Furthermore, I would be remiss not to mention the role our church had to play in this development. Was it not because of our Lunchtime Recital Series that many of these kids became interested in instruments in the first place? The series was the work of Janet Waanders, who for so many years has carried the gauntlet of this grant-writing, people-organizing, musician-hiring enterprise. She has made so many sacrifices and spent so many hours communicating with the state, the county, the school system, and musicians to bring classical music to these local children. Without Janet spearheading the series year after year, the event on Wednesday would not have been imaginable. Who would have thought that our pews would be filled with so many children, who wanted to come to our church to offer us the gift of music?

A fitting end to our celebration, of course, was food. And, since we are dealing with kids here, what else could we have offered besides ice cream? Thank you, Pastor Hartmut, for that brilliant idea. The young people lined up down their mess hall (am I taking the military metaphor too far here?) to claim their favorite toppings for a dessert fit for the achievement they accomplished on that day. They conquered our ears and our hearts, and we conquered their bellies.

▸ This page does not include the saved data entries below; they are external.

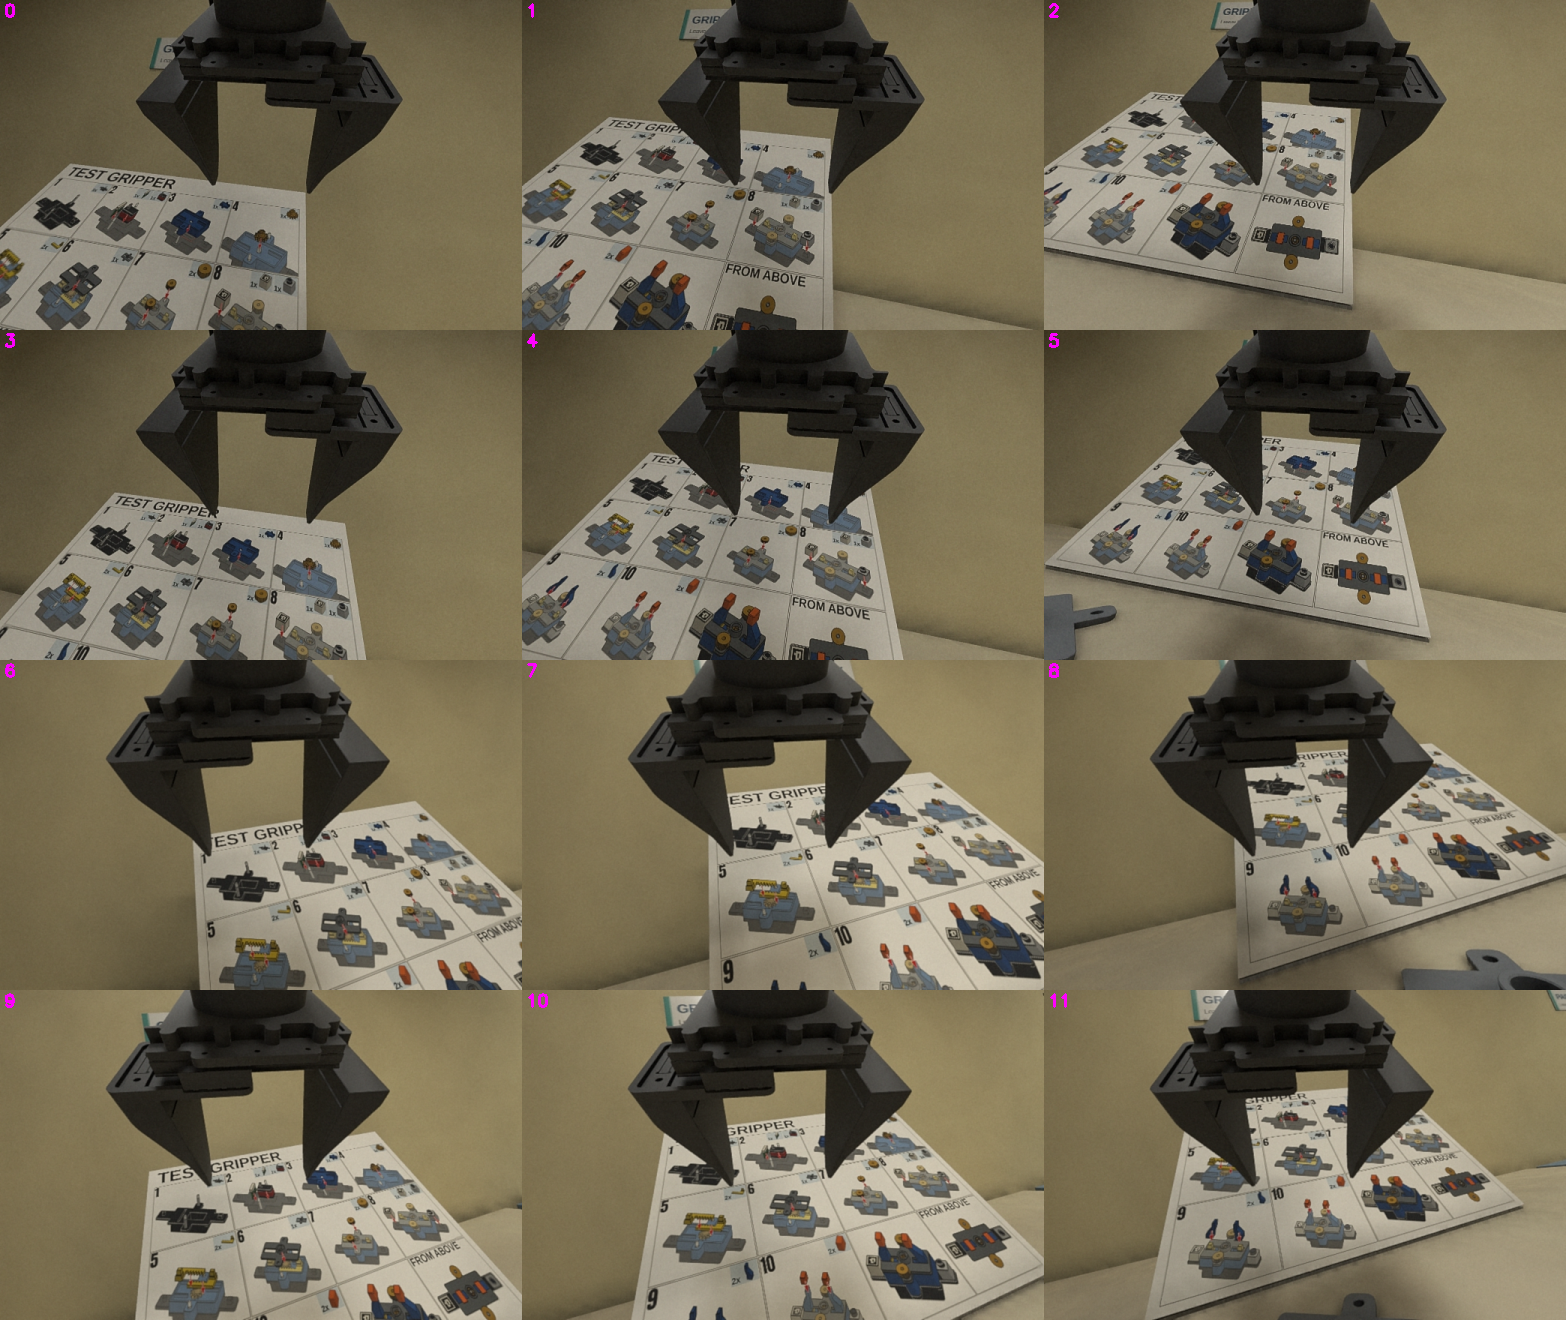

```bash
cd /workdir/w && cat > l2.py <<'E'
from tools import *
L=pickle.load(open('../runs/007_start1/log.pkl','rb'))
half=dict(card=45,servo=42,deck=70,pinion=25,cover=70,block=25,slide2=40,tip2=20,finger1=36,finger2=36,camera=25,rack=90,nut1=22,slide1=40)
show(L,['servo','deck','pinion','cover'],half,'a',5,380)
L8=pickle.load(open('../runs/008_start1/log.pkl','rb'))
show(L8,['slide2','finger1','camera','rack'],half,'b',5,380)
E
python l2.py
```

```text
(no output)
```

Finally, to cap off the day, a chaperone-teacher from Livingston Elementary School, Linda DeLorenzio, played The Battle Hymn of the Republic on her trumpet for us to thank us for inviting her students to be part of our series. We loved it so much that we invited her on Sunday to play for us at our Memorial Day Worship Service. And sure enough, she came.

Stay tuned for our Recital Series for the Fall. Janet will keep us in the loop as the days draw closer. In the meantime, remember what John Sykes, the President of VH1, said about music in schools: “In every successful business…there is one budget line that never gets cut. It’s called ‘Product Development’ – and it’s the key to any company’s future growth. Music education is critical to the product development of this nation’s most important resource – our children.” While we tend not to equate people with products or resources in the church, I think the idea behind this saying is clear: what we did on Wednesday, May 23 was an outgrowth of the most important facet of these children’s education. They will carry this experience with them for the rest of their lives, and it will remind them of the importance of music, of being a part of the community, and of giving back to the community.
Thanks again to everyone who helped us in this endeavor—to Joan Fekete for purchasing many of the supplies for the ice cream, to Pastor Susan, Margaret Coakley, Lolly Schenck, and others who helped serve ice cream, to the New Brunswick school teachers for their tremendous gifts, to Janet for organizing the recital series and most importantly, to the children of the New Brunswick Public School system for presenting a joyful concert of great music to us in our old church.